Halle-Oppin (SAH) ::  „Luftrettung – Eine Frage der Zeit“ lautete der Titel des Symposiums, zu dem die HSD Hubschrauber Sonder Dienst Flugbetriebs GmbH & Co. KG, Partner in der Luftrettungsallianz TEAM DRF, am 8. Oktober 2004 am Flugplatz Halle/Oppin eingeladen hatte. In Fachvorträgen beleuchteten Experten Abläufe und Probleme des luftgebundenen Intensivtransports aus unterschiedlichen Gesichtspunkten. Themen waren die Geschichte der Luftrettung, medizinische Voraussetzungen des Intensivtransports, der luftgebundene Transport von polytraumatisierten und herzkranken Patienten, wirtschaftliche Aspekte der Luftrettung sowie flugspezifische Besonderheiten, wie zum Beispiel Wetter- und Landevoraussetzungen bei Tag- und Nachteinsätzen.
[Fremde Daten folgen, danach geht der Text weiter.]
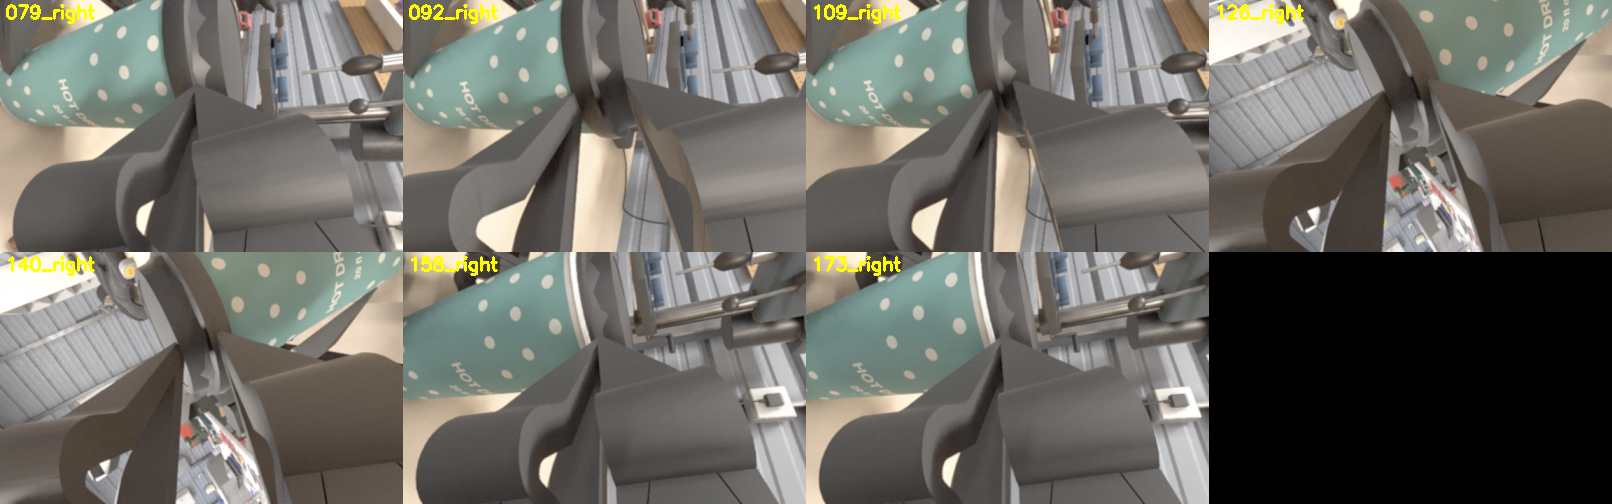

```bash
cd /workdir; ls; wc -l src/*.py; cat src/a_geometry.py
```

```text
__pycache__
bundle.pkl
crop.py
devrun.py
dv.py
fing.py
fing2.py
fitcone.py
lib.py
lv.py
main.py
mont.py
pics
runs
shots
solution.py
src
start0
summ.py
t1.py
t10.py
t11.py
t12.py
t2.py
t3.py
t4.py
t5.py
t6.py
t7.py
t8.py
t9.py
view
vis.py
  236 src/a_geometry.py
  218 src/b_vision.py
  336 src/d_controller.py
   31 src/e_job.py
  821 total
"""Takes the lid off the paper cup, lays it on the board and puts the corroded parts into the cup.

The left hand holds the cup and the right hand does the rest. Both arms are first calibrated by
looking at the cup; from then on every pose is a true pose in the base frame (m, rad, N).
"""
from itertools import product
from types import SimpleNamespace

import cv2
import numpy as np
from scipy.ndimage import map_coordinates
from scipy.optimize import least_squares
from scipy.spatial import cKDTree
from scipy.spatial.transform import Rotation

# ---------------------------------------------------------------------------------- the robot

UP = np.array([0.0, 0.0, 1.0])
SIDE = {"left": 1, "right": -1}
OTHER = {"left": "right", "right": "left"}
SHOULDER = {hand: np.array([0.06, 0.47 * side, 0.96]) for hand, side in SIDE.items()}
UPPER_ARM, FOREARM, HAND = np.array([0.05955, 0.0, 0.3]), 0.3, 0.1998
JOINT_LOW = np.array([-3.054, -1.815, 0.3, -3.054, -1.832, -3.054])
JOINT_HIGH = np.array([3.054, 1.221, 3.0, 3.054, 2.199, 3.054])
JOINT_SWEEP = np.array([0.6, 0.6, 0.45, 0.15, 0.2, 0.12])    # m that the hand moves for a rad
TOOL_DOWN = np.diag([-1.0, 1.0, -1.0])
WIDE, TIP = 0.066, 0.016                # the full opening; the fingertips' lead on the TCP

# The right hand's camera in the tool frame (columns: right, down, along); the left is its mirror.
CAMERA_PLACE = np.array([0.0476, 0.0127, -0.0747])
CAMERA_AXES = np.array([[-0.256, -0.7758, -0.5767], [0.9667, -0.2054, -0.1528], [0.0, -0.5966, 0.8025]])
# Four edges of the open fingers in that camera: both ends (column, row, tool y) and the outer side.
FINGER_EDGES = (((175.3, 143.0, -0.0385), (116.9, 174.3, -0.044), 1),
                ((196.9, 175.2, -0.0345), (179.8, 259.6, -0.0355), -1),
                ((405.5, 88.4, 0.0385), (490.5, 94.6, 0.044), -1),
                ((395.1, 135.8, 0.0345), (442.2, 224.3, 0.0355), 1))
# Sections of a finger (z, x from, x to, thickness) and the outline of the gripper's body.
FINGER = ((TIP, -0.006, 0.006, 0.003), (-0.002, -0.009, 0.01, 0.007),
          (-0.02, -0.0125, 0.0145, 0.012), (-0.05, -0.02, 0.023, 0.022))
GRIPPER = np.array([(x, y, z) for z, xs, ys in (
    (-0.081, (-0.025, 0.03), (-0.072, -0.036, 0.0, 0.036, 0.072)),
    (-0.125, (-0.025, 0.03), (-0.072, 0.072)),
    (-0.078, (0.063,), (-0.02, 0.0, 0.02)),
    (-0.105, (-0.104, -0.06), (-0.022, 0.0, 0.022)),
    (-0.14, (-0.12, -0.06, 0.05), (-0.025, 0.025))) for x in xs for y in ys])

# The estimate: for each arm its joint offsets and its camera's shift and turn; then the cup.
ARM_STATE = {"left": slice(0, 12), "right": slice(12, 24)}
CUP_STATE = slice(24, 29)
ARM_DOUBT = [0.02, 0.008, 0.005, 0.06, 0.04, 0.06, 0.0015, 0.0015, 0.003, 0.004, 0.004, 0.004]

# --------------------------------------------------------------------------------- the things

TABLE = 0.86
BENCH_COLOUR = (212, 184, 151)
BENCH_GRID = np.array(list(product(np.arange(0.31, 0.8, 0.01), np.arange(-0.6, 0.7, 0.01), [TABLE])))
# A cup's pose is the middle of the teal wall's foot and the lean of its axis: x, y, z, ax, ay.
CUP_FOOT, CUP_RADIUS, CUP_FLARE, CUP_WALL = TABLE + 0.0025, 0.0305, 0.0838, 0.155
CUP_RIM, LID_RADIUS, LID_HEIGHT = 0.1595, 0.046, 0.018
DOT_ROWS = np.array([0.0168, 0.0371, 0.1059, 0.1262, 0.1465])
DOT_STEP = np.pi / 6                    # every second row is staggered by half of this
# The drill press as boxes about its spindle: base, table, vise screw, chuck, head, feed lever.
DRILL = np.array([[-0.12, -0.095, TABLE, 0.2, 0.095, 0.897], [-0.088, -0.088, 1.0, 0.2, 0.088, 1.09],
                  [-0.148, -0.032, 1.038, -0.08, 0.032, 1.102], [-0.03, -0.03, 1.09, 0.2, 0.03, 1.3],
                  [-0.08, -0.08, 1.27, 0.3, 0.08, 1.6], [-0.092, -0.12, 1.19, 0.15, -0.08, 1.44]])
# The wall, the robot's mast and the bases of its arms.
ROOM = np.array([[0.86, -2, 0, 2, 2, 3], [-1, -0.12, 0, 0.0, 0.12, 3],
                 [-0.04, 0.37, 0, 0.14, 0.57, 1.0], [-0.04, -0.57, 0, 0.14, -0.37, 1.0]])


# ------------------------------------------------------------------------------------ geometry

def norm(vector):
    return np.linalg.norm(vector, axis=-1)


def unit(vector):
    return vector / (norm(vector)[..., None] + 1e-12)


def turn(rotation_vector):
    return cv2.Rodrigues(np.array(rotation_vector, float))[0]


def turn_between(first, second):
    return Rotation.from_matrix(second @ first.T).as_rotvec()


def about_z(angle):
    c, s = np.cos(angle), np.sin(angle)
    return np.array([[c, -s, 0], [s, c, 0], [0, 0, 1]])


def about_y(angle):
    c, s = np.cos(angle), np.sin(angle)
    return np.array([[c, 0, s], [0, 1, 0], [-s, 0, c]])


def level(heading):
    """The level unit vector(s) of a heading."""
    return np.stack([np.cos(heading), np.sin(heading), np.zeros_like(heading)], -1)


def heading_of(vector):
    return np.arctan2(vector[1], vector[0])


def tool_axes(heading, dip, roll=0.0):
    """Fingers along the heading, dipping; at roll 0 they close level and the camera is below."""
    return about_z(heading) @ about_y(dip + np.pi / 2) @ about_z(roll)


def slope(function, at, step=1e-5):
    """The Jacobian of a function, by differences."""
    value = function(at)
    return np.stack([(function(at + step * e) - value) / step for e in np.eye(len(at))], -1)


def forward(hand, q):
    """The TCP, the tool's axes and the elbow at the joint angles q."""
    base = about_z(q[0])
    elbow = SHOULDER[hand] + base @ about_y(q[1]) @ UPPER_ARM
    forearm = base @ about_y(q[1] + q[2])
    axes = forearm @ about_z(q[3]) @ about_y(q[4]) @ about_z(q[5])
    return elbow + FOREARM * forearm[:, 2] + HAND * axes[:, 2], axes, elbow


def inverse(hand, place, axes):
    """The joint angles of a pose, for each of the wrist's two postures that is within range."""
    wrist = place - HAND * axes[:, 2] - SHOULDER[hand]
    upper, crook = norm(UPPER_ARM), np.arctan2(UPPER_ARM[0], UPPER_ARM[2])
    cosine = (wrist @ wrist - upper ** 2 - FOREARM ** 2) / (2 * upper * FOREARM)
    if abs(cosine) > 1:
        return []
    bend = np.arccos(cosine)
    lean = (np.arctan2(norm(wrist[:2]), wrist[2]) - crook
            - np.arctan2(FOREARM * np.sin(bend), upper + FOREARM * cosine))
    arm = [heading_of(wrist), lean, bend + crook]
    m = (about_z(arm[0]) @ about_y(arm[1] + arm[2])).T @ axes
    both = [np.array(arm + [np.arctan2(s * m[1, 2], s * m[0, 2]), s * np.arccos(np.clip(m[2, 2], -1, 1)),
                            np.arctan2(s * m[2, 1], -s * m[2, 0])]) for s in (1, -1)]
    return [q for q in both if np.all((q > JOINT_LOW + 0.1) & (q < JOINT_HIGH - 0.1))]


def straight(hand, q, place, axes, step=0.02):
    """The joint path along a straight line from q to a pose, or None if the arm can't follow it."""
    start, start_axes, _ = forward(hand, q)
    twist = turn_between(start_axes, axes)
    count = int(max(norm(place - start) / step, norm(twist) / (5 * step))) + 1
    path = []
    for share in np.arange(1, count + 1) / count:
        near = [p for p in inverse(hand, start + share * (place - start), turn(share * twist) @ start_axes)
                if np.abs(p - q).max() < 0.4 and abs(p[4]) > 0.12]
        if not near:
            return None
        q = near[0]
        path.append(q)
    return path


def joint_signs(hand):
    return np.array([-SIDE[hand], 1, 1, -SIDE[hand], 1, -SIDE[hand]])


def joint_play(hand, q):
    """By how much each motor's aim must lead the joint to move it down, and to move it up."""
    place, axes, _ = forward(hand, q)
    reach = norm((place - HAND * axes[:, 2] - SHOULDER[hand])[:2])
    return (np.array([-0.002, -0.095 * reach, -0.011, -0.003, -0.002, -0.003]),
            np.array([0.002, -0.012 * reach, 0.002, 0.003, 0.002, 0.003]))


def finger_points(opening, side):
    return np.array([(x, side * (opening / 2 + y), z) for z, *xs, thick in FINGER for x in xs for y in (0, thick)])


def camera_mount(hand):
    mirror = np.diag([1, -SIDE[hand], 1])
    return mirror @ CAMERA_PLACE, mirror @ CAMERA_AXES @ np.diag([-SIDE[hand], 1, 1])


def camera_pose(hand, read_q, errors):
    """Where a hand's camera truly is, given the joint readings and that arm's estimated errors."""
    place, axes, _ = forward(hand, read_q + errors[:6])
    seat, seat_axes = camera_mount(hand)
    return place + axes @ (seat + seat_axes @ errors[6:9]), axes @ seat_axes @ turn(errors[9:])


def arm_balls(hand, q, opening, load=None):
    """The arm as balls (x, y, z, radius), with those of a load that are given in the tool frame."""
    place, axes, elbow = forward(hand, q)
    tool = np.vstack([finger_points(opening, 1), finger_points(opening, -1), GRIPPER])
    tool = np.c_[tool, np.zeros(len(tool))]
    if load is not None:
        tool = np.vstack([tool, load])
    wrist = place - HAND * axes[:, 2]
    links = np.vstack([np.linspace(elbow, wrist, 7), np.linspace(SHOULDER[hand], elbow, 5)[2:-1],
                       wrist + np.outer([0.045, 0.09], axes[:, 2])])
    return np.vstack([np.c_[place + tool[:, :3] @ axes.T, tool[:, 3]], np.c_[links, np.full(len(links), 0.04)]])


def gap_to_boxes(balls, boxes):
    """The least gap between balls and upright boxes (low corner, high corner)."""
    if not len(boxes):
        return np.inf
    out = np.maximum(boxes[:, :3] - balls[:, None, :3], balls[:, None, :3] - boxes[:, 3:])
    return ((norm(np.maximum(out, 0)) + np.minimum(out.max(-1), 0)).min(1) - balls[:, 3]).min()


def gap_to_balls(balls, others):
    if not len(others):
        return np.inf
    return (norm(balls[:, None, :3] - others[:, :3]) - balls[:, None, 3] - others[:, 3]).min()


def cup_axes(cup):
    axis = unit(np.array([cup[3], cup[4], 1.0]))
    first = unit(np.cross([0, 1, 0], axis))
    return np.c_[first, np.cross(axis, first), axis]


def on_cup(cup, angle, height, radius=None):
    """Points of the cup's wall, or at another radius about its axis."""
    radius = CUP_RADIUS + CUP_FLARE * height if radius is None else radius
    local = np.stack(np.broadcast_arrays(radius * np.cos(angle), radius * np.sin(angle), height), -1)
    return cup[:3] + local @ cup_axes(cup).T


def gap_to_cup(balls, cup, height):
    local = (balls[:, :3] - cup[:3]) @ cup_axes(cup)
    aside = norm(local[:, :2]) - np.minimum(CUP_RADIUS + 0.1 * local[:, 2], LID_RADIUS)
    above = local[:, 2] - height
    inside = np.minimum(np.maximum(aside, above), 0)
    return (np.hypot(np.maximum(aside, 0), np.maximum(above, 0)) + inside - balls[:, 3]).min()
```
Referenten waren die beiden leitenden Hubschraubernotärzte in Halle, Dr. Thomas Krechlok von der Klinik für Anästhesiologie, Intensiv- und Notfallmedizin an den Berufsgenossenschaftlichen Kliniken Halle Bergmannstrost und Dr. Hendrik Liedtke von der Universitätsklinik für Anästhesiologie und operative Intensivmedizin der Martin-Luther-Universität Halle-Wittenberg, sowie Dr. Rainer Löb von der Klinik für Anästhesiologie und operative Intensivmedizin der St. Barbara-Klinik in Hamm-Heesen und HSD-Pilot und Stationsleiter Norbert Ebbighausen.

Das Symposium richtete sich an geladenes Fachpublikum. Vertreter aus der Politik, Ärzte aus Kliniken in Sachsen-Anhalt sowie Mitarbeiter regionaler Rettungsorganisationen und Rettungsleitstellen waren unter den Gästen. „Unser gemeinsames Anliegen ist die zeitgerechte, sichere und optimale Versorgung unserer Intensivpatienten. Dazu bedarf es der Zusammenarbeit aller beteiligten Partner“, betonte Kai Scheithauer, Geschäftsführer der HSD Hubschrauber Sonder Dienst Flugbetriebs GmbH & Co. KG, die das Luftrettungszentrum in Halle seit 1991 betreibt. „Das Symposium sollte unseren Gästen zum Informationsaustausch und als Diskussionsplattform dienen.“

Im Rahmen des Symposiums führte der HSD zwei Hubschrauber vom Typ MD 900 „Explorer“ ein und löste damit die bisherigen am HSD-Luftrettungszentrum Halle eingesetzten Intensivtransporthubschrauber vom Typ Bell 222 ab. Bei der Indienststellung waren der Minister für Gesundheit und Soziales in Sachsen-Anhalt, Gerry Kley, sowie die Bürgermeisterin für Soziales, Jugend und Gesundheit der Stadt Halle, Dagmar Szabados, anwesend. Bei einem Rundflug mit dem neuen Hubschrauber konnten sie sich von dessen Vorteilen überzeugen.Minister Kley betonte, wie wichtig der HSD-Intensivtransporthubschrauber aus Halle ist und forderte die anwesenden Vertreter von Leitstellen und Krankenhäusern auf, ihn noch häufiger zu alarmieren.

Hintergrundinformationen

Alarmiert durch die Koordinierungsstelle Magdeburg beziehungsweise durch die Rettungsleitstelle Halle führen die beiden am Flugplatz Halle-Oppin stationierten HSD-Hubschrauber lebensrettende Intensivtransporte von Patienten zwischen Kliniken durch, stehen bei Bedarf aber auch als schnelle Notarztzubringer für die Notfallrettung zur Verfügung. Die Hubschrauber transportieren Patienten aus Kliniken in ganz Sachsen-Anhalt in Spezialkliniken - vor allem nach Halle, Magdeburg und Coswig -, führen aber auch bundeslandübergreifende Intensivtransporte durch, zum Beispiel nach Leipzig und Berlin. „Christoph Sachsen-Anhalt“ ist an 365 Tagen im Jahr rund um die Uhr einsatzbereit, während „Christoph Halle“ in Duplizitätsfällen von Montag bis Freitag tagsüber eingesetzt wird. Die Besatzung besteht aus tagsüber einem, nachts zwei Piloten, einem Notarzt und einem Rettungsassistenten. Im vergangenen Jahr leistete das Luftrettungszentrum Halle insgesamt 1066 Einsätze.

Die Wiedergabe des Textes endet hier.